Game-based learning improves strategic thinking

Video games offer interactive approaches to critical thinking

Many strategy games, such as the open-source 0AD pictured, challenge players by simulating worlds that mimic a set of historical problems they have to strategize to overcome.

Jeromie Rudderham, Reporter

High school students and even younger kids are often spending more and more time playing video games than focusing on school work. Around 42% of all americans in 2014 played video games for at the least 3 hours per day, and four out of five american households contain a device in which to play video games. It’s estimated that only 59% of parents set a limit on how much time their children spend playing video games, a total of 1.2 billion people worldwide are actively playing video games, 700 million of those people are playing them online. That’s 17% of the world population that plays video games, 44% of the world’s online population are gamers, and play regularly.
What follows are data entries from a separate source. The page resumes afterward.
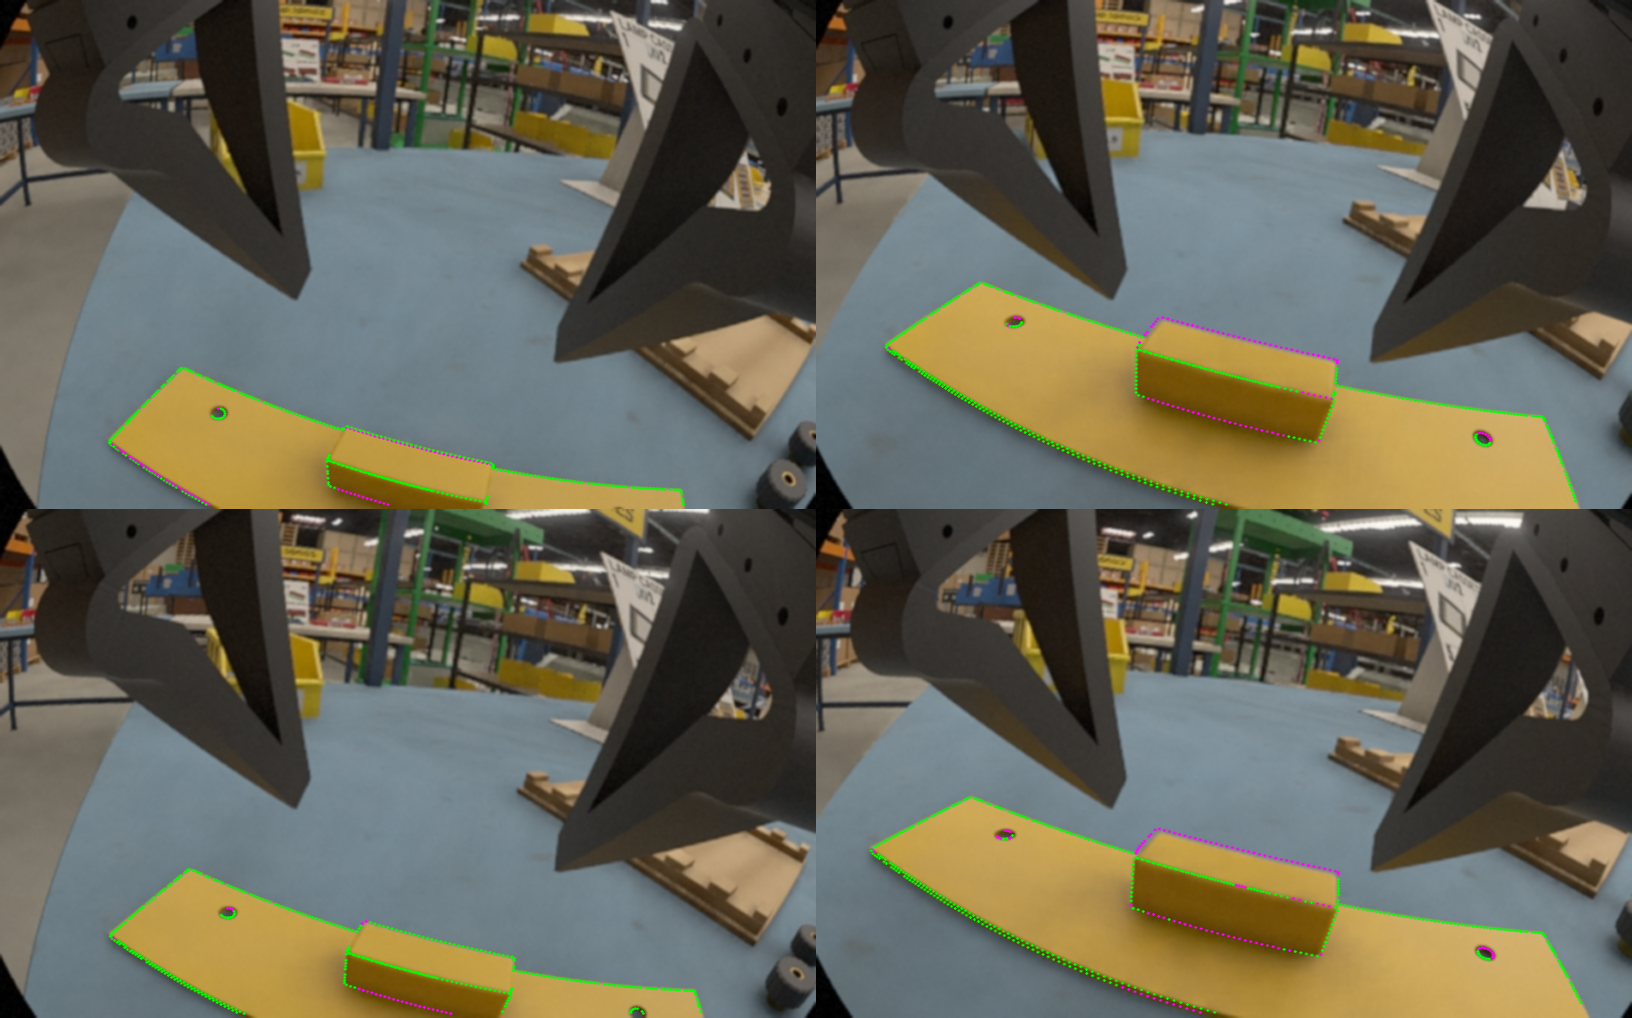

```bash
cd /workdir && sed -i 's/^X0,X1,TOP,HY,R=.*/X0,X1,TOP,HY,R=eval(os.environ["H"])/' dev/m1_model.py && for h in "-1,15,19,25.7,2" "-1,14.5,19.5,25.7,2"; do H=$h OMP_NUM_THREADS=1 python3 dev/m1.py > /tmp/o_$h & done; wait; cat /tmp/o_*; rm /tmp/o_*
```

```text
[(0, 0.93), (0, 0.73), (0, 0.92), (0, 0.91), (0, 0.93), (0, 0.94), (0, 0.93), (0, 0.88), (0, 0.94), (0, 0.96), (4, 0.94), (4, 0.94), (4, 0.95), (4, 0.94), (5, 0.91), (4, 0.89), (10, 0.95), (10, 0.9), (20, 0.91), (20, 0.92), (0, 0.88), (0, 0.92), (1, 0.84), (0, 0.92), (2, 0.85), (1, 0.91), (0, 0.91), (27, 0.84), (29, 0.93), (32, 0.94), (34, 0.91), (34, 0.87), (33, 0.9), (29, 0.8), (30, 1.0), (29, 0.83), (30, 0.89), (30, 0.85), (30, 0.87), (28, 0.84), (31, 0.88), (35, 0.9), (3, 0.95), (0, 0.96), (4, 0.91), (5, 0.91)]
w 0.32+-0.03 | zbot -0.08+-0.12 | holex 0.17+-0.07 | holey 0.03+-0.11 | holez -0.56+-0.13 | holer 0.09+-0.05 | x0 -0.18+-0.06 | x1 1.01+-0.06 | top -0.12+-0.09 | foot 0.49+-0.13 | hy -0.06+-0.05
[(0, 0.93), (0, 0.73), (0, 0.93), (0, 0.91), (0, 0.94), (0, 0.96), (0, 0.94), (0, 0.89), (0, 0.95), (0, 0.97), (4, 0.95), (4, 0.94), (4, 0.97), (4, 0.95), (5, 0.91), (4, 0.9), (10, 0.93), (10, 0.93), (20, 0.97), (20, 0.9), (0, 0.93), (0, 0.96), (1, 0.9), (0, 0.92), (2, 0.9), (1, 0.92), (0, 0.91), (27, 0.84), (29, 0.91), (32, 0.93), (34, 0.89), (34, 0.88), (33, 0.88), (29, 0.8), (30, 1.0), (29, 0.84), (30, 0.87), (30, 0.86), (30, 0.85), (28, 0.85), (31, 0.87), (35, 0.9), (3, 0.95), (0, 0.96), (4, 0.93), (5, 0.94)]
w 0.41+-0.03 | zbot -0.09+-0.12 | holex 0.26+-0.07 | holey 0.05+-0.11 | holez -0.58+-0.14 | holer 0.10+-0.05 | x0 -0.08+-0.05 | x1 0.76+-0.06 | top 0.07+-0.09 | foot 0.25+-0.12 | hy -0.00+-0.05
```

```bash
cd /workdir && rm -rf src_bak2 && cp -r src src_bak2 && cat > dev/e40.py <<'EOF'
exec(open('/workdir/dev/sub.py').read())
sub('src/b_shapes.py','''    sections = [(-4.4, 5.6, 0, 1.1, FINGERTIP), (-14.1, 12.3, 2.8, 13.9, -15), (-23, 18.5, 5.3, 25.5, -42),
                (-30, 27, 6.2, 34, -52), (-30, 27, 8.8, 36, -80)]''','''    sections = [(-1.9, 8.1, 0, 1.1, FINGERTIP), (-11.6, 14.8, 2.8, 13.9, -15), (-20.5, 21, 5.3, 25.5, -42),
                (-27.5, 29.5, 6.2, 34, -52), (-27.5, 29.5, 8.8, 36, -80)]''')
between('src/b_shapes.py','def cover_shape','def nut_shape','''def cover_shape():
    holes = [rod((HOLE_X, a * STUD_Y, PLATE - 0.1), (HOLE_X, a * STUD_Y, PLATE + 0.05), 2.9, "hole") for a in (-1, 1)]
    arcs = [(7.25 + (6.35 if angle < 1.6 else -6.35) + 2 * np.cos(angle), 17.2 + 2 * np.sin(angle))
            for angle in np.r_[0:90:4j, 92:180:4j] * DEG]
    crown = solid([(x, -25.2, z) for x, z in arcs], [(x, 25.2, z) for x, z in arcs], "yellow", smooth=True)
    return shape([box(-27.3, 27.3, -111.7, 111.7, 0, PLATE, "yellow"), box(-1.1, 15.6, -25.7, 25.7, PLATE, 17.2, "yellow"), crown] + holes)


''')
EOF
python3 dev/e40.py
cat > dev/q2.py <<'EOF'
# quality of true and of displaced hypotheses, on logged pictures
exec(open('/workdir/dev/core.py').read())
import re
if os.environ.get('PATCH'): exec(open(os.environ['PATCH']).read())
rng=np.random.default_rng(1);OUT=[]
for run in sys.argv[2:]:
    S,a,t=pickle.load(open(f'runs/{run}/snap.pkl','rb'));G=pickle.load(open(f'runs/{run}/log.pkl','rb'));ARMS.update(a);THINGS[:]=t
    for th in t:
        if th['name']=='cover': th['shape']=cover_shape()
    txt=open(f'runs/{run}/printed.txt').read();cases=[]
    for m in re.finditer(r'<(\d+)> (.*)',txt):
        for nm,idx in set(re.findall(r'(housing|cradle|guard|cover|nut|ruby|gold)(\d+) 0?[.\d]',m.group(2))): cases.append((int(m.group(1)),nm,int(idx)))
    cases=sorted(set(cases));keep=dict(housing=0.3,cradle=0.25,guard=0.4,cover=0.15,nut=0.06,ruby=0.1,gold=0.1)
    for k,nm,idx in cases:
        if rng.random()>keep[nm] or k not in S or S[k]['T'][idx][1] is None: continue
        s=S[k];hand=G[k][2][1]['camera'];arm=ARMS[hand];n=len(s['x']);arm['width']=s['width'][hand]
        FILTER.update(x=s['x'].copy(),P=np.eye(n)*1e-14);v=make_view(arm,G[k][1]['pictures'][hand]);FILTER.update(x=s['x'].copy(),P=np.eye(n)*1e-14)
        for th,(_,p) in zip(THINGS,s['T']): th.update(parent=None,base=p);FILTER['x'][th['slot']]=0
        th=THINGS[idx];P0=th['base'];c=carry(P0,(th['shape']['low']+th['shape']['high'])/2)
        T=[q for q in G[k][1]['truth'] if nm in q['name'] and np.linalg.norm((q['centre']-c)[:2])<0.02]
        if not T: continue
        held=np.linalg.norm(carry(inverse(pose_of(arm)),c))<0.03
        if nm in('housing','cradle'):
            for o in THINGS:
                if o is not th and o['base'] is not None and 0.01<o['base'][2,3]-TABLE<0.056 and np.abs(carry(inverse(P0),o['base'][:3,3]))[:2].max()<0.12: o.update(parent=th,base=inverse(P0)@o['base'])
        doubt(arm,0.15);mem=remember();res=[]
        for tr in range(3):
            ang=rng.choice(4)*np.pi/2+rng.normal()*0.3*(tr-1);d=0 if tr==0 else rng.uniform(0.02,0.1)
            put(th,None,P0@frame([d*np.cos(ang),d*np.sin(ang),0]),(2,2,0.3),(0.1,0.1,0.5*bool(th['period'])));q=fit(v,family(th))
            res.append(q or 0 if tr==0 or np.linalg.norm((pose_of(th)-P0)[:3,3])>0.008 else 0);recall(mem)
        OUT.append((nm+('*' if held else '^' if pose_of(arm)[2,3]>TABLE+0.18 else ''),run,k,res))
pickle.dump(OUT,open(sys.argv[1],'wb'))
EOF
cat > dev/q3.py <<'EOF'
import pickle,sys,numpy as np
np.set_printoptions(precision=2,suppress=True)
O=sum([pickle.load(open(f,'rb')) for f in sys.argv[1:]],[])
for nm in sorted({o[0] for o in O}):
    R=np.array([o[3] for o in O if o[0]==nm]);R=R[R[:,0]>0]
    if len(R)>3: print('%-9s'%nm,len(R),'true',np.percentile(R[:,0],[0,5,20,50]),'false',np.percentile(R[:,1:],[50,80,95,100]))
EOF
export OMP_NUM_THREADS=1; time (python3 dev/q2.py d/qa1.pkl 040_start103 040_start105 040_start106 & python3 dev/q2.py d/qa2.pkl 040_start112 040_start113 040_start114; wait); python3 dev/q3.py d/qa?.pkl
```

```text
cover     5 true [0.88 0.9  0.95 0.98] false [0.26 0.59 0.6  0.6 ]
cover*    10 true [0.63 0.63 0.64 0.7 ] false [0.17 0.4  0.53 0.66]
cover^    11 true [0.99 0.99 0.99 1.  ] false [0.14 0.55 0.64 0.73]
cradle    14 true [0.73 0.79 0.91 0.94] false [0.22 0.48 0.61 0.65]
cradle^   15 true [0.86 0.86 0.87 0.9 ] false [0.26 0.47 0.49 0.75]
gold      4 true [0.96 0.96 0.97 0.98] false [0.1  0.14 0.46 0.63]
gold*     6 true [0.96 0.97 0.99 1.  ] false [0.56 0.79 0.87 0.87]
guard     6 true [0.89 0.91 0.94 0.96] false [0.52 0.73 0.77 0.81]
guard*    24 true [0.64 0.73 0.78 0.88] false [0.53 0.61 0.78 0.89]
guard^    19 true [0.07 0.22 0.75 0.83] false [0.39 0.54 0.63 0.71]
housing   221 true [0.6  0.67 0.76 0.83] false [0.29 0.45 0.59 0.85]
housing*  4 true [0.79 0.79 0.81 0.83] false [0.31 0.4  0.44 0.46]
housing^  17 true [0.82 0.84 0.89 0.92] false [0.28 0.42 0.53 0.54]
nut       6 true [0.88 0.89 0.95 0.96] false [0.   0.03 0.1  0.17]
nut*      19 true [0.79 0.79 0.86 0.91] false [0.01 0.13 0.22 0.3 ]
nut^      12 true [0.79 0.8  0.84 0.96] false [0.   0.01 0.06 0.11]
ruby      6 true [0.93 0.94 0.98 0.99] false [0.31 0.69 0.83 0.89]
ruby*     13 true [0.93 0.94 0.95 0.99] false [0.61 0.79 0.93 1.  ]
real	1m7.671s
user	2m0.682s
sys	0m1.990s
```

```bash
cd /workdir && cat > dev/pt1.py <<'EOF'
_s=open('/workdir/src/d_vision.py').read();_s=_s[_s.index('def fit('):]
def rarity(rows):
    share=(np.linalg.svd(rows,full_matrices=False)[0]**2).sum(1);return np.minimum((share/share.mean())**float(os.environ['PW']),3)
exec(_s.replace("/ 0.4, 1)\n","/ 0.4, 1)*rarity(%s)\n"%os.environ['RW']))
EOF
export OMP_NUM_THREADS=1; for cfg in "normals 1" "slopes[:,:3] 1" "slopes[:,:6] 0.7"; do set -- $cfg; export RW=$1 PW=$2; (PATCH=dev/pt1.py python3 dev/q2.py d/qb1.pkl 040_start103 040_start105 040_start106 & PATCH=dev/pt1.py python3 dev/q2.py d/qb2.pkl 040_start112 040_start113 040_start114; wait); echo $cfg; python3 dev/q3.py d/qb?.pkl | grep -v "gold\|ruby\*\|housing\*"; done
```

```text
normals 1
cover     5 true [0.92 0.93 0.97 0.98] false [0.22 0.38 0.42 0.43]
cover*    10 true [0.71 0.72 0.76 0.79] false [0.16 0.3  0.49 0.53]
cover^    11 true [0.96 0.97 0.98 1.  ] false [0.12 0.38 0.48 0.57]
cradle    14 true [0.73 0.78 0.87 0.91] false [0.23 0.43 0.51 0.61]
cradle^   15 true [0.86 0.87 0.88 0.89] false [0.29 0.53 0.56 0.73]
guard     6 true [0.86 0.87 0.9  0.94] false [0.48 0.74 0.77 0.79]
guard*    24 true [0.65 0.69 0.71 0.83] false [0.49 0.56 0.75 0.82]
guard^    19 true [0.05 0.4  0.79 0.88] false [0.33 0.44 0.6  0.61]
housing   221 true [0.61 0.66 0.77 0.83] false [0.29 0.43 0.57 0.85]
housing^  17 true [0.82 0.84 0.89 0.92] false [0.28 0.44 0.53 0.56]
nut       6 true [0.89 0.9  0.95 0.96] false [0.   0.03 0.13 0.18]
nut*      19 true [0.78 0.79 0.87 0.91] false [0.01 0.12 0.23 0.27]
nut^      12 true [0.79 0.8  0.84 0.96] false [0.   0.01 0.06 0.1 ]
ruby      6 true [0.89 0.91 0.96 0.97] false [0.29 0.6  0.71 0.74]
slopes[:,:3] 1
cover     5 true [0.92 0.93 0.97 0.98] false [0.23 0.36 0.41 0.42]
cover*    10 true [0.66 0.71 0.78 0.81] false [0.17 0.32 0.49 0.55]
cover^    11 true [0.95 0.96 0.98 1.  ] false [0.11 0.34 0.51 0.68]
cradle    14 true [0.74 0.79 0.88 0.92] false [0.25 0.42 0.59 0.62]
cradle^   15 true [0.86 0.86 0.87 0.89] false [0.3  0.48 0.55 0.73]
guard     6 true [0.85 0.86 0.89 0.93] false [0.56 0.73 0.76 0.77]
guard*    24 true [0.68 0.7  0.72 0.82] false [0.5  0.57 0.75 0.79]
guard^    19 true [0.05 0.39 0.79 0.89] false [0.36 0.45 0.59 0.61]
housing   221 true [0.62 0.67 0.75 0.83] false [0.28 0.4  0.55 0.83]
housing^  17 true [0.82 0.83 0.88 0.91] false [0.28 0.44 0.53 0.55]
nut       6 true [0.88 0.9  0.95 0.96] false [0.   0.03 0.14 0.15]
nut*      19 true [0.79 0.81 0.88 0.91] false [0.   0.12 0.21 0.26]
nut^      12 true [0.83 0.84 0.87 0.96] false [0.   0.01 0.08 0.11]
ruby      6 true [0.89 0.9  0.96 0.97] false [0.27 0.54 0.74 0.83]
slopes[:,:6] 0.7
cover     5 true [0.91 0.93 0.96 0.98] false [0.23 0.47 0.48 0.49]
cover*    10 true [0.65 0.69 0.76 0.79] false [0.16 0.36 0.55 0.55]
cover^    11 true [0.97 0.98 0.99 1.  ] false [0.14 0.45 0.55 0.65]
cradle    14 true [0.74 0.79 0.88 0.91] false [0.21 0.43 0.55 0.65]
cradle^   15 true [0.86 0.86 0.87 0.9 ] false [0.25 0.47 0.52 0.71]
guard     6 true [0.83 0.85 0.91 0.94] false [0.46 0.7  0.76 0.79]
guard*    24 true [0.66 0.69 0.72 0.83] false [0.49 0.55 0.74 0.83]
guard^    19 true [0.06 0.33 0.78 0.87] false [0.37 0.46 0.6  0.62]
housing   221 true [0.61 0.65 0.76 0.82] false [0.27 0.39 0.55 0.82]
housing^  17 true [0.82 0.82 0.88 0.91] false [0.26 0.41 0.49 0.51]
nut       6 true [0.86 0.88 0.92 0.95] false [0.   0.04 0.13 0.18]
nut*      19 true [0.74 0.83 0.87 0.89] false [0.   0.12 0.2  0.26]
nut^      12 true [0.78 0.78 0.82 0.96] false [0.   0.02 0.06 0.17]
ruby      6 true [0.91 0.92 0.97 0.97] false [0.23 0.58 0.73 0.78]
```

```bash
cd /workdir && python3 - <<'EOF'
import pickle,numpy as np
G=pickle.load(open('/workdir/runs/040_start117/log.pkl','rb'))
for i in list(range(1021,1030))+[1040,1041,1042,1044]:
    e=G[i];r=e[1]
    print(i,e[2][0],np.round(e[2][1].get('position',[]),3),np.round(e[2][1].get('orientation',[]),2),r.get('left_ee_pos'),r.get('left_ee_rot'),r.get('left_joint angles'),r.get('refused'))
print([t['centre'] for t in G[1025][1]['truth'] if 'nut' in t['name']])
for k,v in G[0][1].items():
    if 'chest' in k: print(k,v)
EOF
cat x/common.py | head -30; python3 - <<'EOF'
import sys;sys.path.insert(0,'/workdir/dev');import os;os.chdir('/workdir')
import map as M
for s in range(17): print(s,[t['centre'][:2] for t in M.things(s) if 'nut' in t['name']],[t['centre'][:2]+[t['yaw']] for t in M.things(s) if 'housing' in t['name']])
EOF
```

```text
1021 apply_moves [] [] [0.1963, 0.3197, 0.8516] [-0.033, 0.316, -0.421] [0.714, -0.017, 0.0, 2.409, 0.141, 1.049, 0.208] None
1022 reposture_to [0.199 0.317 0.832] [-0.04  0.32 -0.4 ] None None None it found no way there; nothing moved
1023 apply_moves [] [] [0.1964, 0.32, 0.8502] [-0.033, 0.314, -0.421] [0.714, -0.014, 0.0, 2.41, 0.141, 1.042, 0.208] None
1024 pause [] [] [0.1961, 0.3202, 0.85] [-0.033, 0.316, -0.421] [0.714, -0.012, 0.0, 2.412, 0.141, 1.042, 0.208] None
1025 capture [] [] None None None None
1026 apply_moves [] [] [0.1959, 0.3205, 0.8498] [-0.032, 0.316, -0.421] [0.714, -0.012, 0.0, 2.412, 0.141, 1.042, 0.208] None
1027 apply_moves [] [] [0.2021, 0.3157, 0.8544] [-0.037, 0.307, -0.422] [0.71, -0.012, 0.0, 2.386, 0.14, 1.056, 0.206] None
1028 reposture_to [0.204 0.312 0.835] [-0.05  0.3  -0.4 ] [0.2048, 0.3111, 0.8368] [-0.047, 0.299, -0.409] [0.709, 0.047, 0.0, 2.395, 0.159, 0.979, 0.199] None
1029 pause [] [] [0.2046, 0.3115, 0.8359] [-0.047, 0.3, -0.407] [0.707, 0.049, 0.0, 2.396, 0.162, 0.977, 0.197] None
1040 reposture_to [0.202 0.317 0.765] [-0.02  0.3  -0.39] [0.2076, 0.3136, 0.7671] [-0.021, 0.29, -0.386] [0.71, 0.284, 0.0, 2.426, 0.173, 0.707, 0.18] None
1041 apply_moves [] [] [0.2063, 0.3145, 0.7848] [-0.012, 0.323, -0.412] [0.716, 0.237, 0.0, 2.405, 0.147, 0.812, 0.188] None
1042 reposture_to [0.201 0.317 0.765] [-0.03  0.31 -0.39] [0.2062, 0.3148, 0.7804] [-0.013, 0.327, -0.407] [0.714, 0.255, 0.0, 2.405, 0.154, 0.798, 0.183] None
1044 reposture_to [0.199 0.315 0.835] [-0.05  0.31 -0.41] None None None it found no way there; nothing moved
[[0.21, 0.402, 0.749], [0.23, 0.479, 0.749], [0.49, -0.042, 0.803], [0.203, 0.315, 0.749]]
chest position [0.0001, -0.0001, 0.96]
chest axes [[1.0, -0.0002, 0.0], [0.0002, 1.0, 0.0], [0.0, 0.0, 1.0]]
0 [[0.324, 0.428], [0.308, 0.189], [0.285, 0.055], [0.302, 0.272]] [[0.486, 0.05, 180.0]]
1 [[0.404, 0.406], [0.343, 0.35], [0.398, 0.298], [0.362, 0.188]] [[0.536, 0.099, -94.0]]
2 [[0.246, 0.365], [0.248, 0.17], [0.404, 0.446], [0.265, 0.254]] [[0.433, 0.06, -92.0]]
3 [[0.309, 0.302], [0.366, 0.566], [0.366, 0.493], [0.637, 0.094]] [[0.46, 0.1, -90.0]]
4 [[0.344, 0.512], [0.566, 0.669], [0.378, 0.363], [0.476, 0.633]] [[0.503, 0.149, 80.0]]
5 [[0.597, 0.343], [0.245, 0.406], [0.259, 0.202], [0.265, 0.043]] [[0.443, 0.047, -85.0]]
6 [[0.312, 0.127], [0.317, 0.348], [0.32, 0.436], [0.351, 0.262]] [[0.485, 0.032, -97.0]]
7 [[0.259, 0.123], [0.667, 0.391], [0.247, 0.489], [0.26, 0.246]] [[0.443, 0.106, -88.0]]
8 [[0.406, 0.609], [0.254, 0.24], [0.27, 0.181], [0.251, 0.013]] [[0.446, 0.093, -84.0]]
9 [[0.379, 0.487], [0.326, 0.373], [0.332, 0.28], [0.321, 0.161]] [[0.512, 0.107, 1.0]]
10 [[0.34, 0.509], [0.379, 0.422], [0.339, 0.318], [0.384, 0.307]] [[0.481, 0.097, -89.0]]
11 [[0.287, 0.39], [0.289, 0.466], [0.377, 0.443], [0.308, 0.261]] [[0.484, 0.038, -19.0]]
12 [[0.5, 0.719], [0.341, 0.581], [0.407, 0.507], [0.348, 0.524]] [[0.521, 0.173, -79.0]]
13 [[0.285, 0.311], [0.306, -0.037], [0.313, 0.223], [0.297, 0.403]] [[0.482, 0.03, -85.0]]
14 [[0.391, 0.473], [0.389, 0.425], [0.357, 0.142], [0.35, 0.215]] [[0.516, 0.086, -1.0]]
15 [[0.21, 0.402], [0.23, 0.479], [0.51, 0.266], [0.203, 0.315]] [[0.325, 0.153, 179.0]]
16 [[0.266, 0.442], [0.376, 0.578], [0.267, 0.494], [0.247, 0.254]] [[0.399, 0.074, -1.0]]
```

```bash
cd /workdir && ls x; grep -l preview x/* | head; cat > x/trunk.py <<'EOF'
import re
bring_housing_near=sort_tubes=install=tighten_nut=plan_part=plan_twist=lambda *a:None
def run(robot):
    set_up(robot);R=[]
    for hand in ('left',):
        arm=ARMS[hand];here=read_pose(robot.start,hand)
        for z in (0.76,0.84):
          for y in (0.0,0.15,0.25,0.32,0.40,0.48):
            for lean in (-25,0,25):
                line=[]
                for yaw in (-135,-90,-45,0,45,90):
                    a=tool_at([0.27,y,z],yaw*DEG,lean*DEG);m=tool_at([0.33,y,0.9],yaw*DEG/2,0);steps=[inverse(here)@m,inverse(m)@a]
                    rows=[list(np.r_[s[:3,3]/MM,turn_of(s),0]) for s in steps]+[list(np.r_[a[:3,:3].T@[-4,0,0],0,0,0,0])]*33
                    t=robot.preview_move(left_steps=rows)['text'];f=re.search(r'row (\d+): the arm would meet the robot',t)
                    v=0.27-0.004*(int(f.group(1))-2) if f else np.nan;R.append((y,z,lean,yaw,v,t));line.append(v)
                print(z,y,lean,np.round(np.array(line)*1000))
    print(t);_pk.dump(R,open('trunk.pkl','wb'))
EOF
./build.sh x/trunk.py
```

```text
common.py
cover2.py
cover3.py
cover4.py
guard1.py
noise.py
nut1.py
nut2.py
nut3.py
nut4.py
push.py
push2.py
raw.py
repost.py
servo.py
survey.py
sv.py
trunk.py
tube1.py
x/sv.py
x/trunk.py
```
People in the world play video games to pass the time or for entertainment, or simply just for fun. When people play video games there brains react in a way so that during gaming and other activities it activates a part of the brain that makes people  impatient , it makes teens  feel like they’re  are required to finish what they’re  are doing. If people don’t it can give them anxiety when most people stop and it will make it hard to concentrate on something because their brain is still focused on the game and can’t bounce back until they completely finish.

Games  can teach people important things to live our lives or how to avoid conflict in certain situations. Today there are over hundreds of simulator games simulation on how to do things like driving, farming, even shopping and how to build and run cities and countries. An example of this is Sid Meier’s Civilization V, this is a strategy game takes place at the start of time, start of by picking a country and a historic leader, continuing to progress from around 100 bc to present day building/expanding a civilization creating religion gaining global power it gives the ability to build historic building such as, Stonehenge, the great pyramids, the Sistine Chapel and so on. As most people progress the game gives out historical documents, letters, books, and stories about the time period the game is in some people i know personally know who take World Civilisations in school play this game in their free time to learn from it.

Learning from games depends on the type of game, but not always games that are more entertainment like “Call Of Duty” is more of an entertainment based war game. Other more serious games like “FAA Approved Flight Simulator”, both surprisingly can teach different things just as equally. Harness the power of well-designed games to achieve specific learning goals, and the result is a workforce of highly motivated learners who avidly engage with and practice applying problem-solving skills. To progress in a game is to learn; when we are actively engaged with a game, our minds are experiencing the pleasure of grappling with (and coming to understand) a new system. In contrast, traditional, passive training approaches drill us on certain narrow procedures, and then evaluate us on our memory of what we were told. Even when we successfully retain the lesson’s facts and procedures, our behavior in true to life situations remains untested. In addition, even the most comprehensive training program cannot cover every procedures encounter no matter what In game-based environments, we learn not only the facts but also the importance and a deeper understanding of principles.

Schools, office buildings and other worksites are filled with people who have never known a world without video games, cell phones, and the internet. In the four years between 2006 and 2010, nearly one in five US workers is expected to retire , to be replaced primarily by 18-40 year-olds who grew up with video games. The ideal of interactive, highly-engaging training and education is ancient. A Chinese proverb says: “Tell me, and I’ll forget. Show me, and I may remember. Involve me, and I’ll understand.” However, the gap continues to grow between antiquated, passive training methods and a workforce that lives an ever more interactive, multimedia, user-controlled lifestyle . With game-based learning tools to bridge that gap comes the promise of vastly more productive and engaged students and workers ones who embrace learning rather than view it as a disruptive influence towards students of all ages.